From a social sciences perspective, the role of people, markets, policies, and institutions in tropical forest management has been widely studied (Geist and Lambin 2002, Moran and Ostrom 2005, Agrawal et al. 2018), and these studies have demonstrated that people living in forest mosaic landscapes include many of the world’s poorest and most vulnerable (Sunderlin et al. 2008, Angelsen et al. 2014).

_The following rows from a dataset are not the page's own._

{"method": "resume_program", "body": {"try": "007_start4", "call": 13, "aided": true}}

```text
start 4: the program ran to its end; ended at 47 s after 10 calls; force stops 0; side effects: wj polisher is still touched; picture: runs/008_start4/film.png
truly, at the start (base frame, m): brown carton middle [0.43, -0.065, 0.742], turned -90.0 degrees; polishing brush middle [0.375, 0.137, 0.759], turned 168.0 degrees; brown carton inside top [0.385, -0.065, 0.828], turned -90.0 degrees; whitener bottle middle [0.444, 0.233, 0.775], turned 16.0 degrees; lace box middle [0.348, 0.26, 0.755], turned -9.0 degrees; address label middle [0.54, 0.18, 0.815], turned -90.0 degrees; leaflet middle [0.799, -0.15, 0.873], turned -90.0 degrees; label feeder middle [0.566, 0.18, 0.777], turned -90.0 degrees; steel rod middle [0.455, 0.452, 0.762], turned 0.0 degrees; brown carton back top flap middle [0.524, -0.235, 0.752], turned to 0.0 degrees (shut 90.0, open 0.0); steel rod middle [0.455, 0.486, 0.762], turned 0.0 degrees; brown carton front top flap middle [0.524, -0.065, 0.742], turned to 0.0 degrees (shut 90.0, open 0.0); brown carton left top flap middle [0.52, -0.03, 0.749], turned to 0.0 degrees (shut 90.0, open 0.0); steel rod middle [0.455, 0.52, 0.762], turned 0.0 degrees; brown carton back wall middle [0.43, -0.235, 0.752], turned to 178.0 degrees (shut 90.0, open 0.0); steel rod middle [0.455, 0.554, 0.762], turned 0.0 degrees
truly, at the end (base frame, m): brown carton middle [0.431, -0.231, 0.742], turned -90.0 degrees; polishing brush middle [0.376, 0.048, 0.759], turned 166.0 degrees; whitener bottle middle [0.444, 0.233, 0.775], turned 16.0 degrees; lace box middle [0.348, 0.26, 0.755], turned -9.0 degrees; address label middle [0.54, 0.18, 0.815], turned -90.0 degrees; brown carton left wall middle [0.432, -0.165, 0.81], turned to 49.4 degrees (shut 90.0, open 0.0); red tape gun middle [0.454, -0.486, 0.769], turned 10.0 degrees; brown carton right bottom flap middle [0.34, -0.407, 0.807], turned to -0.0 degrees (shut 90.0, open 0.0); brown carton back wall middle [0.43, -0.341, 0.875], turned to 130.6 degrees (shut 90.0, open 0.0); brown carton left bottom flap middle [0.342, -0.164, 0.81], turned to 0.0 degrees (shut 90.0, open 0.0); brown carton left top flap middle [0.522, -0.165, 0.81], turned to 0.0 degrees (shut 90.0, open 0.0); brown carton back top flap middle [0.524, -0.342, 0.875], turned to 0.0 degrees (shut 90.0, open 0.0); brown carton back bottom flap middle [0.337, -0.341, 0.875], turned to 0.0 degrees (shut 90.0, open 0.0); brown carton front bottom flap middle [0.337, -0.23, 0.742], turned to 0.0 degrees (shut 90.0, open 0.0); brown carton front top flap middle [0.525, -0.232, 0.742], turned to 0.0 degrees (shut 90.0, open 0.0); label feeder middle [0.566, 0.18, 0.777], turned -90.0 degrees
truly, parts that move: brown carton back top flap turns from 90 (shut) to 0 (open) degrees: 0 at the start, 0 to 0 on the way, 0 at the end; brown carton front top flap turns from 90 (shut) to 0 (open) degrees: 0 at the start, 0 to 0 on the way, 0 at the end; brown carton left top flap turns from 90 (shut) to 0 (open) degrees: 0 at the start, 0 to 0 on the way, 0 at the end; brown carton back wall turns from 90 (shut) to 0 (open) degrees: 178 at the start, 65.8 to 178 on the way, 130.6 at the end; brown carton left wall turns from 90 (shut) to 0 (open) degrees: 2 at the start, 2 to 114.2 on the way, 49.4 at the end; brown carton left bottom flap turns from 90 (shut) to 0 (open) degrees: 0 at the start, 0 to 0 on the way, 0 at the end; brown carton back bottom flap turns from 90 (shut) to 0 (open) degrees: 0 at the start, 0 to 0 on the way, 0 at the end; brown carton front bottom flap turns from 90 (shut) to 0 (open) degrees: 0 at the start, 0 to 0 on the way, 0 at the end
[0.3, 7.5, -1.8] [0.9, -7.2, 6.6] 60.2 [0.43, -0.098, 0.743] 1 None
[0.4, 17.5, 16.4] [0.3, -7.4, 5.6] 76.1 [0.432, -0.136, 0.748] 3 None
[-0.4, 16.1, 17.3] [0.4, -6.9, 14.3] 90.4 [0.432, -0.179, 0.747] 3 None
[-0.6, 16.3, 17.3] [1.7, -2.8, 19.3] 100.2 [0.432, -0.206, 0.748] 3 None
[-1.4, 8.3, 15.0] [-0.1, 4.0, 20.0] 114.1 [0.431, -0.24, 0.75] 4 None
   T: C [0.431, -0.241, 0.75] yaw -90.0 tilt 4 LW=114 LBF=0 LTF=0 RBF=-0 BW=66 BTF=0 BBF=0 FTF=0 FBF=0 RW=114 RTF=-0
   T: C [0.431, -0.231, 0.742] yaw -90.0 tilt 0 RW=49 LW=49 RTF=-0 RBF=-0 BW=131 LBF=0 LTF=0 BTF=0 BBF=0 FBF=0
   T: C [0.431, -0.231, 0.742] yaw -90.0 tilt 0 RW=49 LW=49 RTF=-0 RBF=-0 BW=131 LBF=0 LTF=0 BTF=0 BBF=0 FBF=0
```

But these studies have not integrated robust measures of the role of people in sustaining or disrupting ecological processes beyond simple measures such as remotely sensed forest cover, and much like their ecological counterparts, and only a few have dealt with the role of people in creating and managing mosaic landscapes (Fairhead and Leach 1996). We argue that this knowledge gap exists because traditional ecological and social scientific conceptual models are insufficient to understand the dynamics of species that exist in landscapes dominated by humans. A robust and predictive framework to understand the ecological and social processes that affect trees in mosaic landscapes requires a novel approach that integrates social science and ecology. In addition to bolstering ecological theory and applied ecology, such a synthesis is also critical to inform large-scale policy initiatives such as the Aichi Biodiversity Targets and the Bonn Challenge to restore and reforest 350 million hectares of degraded land by 2030.